First, I will note that the subdistribution was as follows:
3/2 Christian Practice
T: Japan, Opus Dei, Church of the Holy Sepulchre
B: Mount Athos/Axion Estin/Ecumenical Patriarch, television/Brazil/Robert Schuller
1/2 Jewish Practice
T: Chabad
B: fish/borer/hamsa, Rashbi/Kabbalah/Isaac Luria
1/2 Christian Bible
T: Clement
B: Marcion/Luke/Ebionites, Isaiah/Phillip the Evangelist/the Temple
2/1 Hebrew Bible
T: Moab, Azazel
B: covenants/rainbow/Galatians
3/3 Islam
T: Alawites, Gabriel, Abraham
B: bid'ah/Mawlid/five, Arabs/jizya/Bilal, Abu Sufyan/Mahdi/black
2/2 Hinduism
T: garlands, Adi Shankara
B: Brahmo Samaj/sati/murti, threads/ashram/Gayatri mantra
2/2 Buddhism
T: Nichiren, Burma
B: catuskoti/Nagarjuna/Mahayana, Dorje Shugden/Gelug/China
1/1 Other
T: Roma
B: haoma/Ab-Zohr/fire temple
Overall, I wanted to have an emphasis on the Judaeo-Christian tradition, as a nod to the importance of those religions in Western culture and to the demographics of the quizbowl community, but I also wanted to ensure that Islam and Dharmic religions have significant representation. In aggregate, I sought to deflect focus away from less-widely practiced (if no less important) religions like the Bahá'í Faith and Zoroastrianism that have been heavily asked about in the past towards areas of major religions that have not been widely explored. My key points are the following:
- 1. Religion content that is academic in nature can be incorporated without sacrificing content about scriptures and practice. For example, my tossup on Moab led in with clues about biblical archeology, which is an interesting academic area that hasn't really been explored much in quizbowl, but it ended with clues taken straight from scripture in Ruth and Genesis. Another example of this would be my Marcion bonus, where I incorporated scholarship on early Christianity and early Christian writings into a bonus with a very straighforward easy part taken from the Gospels (Luke). I would argue incorporating academic content into religion in ways like common links and bonus parts is important for accessibility and player empathy because it allows for a much broader range of players to answer the question, while still allowing for those with deeper academic knowledge to gain an advantage.

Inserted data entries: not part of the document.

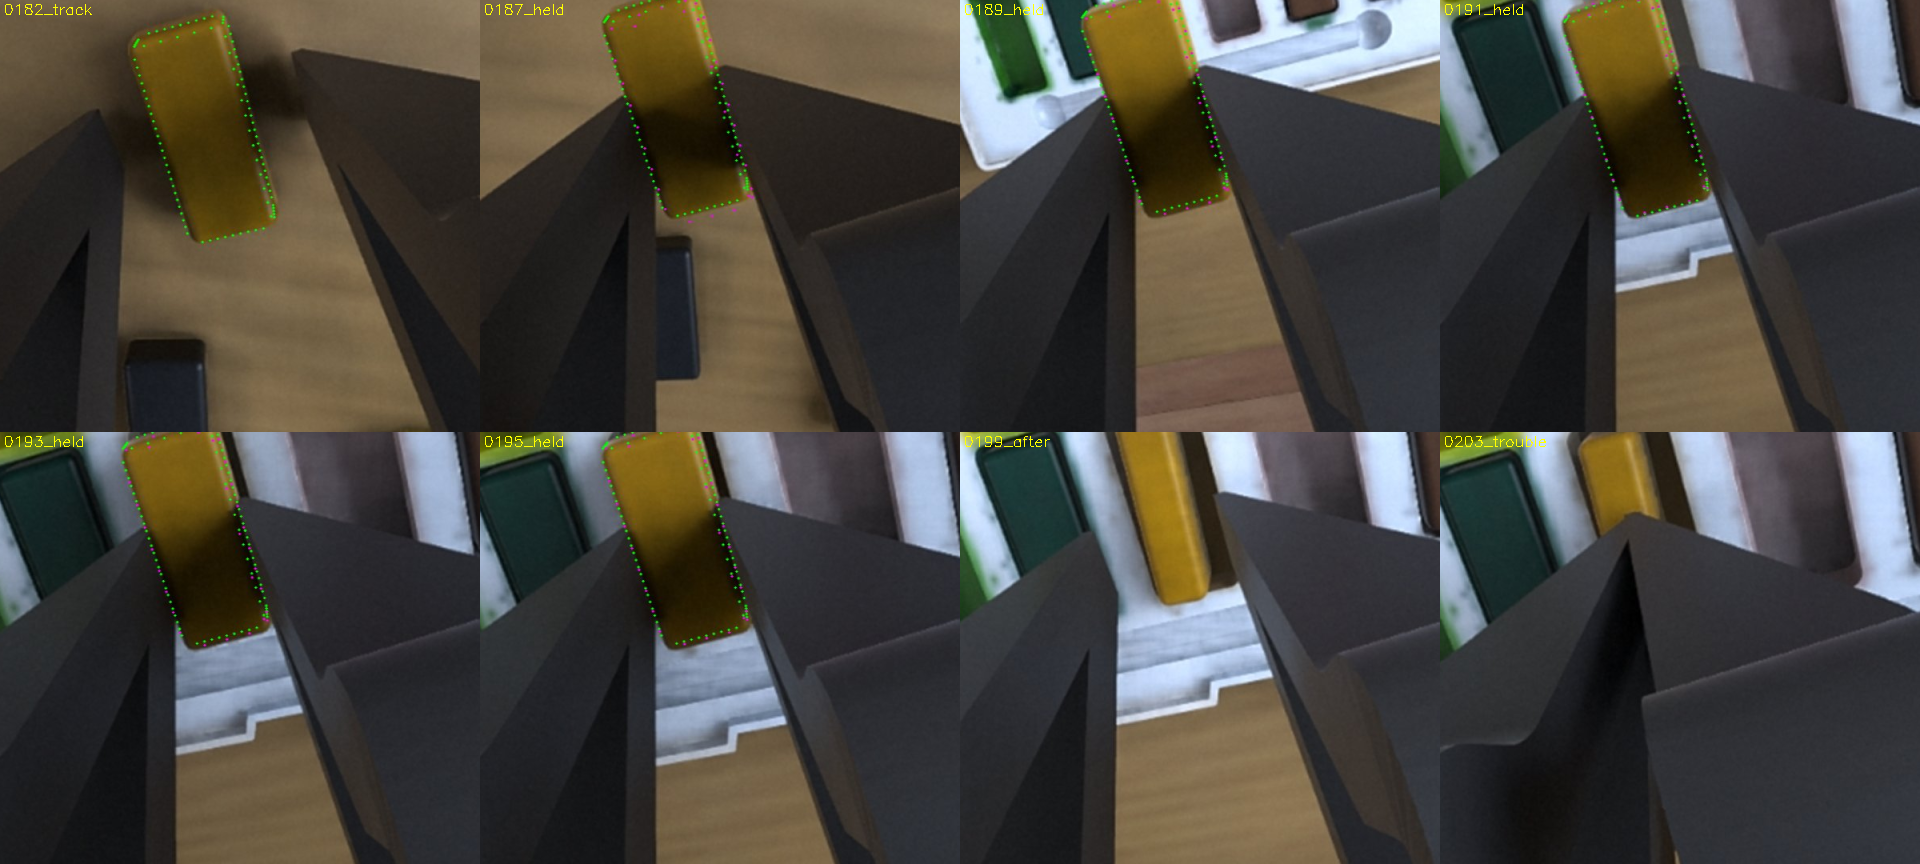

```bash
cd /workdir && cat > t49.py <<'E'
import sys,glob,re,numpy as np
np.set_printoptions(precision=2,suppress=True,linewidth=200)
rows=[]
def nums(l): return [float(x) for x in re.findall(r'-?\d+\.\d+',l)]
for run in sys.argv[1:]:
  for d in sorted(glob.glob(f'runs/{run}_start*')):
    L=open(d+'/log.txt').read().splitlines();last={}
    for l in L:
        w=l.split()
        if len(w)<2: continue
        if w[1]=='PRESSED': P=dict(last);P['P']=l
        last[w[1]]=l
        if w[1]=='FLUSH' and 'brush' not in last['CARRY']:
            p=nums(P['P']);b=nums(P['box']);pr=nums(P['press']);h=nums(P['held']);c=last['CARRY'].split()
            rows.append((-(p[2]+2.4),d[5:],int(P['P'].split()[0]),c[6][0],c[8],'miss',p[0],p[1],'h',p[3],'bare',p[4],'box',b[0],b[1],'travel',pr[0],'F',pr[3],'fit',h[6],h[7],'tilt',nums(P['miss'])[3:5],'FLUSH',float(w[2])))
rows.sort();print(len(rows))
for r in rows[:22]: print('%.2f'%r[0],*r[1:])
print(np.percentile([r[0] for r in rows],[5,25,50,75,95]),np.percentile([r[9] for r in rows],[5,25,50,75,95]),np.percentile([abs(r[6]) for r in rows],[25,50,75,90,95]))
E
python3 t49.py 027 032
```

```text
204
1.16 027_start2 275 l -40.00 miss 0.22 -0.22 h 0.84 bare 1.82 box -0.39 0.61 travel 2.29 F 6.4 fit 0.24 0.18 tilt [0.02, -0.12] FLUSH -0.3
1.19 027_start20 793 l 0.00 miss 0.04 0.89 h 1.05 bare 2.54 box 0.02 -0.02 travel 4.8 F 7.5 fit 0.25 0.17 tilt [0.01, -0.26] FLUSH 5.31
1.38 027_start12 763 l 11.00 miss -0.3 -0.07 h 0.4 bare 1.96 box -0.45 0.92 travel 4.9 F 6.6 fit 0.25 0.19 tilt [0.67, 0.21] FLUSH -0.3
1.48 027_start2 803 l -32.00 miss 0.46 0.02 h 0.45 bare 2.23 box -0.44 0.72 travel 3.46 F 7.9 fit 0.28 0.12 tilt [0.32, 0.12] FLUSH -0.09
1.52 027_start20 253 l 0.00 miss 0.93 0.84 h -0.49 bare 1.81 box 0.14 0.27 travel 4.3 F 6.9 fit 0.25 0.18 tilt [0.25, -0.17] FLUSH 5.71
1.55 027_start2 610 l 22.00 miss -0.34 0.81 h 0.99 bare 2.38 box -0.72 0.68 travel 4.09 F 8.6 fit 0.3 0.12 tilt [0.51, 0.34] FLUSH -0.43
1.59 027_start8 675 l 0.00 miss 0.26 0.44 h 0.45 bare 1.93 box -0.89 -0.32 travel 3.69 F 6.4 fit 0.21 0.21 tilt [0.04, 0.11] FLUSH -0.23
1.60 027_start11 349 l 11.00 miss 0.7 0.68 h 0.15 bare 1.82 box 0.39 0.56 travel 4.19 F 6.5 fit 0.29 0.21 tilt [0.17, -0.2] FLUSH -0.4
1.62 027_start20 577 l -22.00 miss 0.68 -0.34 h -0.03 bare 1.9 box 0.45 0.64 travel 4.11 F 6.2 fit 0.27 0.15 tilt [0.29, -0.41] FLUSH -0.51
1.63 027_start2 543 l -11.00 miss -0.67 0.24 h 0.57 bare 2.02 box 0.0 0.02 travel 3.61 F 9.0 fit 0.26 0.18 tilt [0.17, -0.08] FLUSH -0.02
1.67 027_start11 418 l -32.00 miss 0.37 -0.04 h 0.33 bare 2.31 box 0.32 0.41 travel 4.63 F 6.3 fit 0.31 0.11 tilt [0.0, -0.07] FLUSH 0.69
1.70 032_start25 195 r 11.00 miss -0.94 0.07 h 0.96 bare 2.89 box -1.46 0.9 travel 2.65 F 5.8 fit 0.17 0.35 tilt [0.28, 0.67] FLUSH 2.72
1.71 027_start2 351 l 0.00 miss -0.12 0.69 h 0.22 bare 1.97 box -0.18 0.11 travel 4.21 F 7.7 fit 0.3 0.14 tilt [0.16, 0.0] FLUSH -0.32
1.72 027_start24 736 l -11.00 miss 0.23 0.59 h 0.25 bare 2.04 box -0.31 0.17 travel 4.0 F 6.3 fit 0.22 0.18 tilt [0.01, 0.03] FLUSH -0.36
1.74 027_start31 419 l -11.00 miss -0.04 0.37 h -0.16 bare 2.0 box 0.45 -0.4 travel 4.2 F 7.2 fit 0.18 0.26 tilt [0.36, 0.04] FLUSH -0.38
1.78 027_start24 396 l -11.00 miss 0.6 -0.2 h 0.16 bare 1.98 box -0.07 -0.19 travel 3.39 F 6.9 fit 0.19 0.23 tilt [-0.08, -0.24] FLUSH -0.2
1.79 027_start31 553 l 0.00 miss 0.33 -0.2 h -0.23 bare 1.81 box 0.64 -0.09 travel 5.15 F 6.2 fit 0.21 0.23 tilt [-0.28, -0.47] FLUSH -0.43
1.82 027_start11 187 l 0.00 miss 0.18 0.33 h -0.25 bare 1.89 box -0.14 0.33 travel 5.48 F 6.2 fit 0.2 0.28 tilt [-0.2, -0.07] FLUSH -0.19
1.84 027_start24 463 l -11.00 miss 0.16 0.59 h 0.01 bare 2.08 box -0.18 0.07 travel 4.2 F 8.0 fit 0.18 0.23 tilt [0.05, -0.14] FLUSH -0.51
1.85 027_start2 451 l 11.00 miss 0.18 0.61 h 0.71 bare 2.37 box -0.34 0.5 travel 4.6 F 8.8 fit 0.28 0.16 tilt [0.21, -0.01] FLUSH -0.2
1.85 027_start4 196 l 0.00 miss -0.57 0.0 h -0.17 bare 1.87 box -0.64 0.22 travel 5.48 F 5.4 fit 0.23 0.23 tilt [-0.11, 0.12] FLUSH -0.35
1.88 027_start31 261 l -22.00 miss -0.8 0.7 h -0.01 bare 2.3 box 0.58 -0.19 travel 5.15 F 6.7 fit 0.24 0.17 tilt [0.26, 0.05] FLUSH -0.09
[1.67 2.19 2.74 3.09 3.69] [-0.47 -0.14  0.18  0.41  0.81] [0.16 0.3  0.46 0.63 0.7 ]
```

2. Religion is contemporary as much as ancient and this fact should be reflected when possible. While every major religion obviously originated over a millennium ago, there are so many important religious movements that have only arisen in the last two centuries. It seemed odd to me, then, that many quizbowl tournaments would place such a major focus on older movements and personalities when there are many newer ones that have had just as much impact, if not more, on people living today. For examples of this, you could look at my tossup on Opus Dei or my bonus on Brahmo Samaj, or Aseem's bonus on televangelism. Obviously, this might not be as feasible at lower-difficulty tournaments due to difficulty concerns.
3. I recognize that the difficulty of some of these questions may have been higher than I anticipated (Clement, Adi Shankara), and for that I apologize. However, I hope that the effect of the difficulty was not to cause people to think "Who even cares about this?" (a thought that I have had in the past about a non-zero number of questions), but to think "I don't know this but it seems important." For this reason, I sought to avoid overly focusing on minor details with these difficult answerlines but to connect them to the broader contexts in which they are important (the development of the Christian canon in the case of Clement, the various schools of Hindu philosophy in the case of Adi Shankara).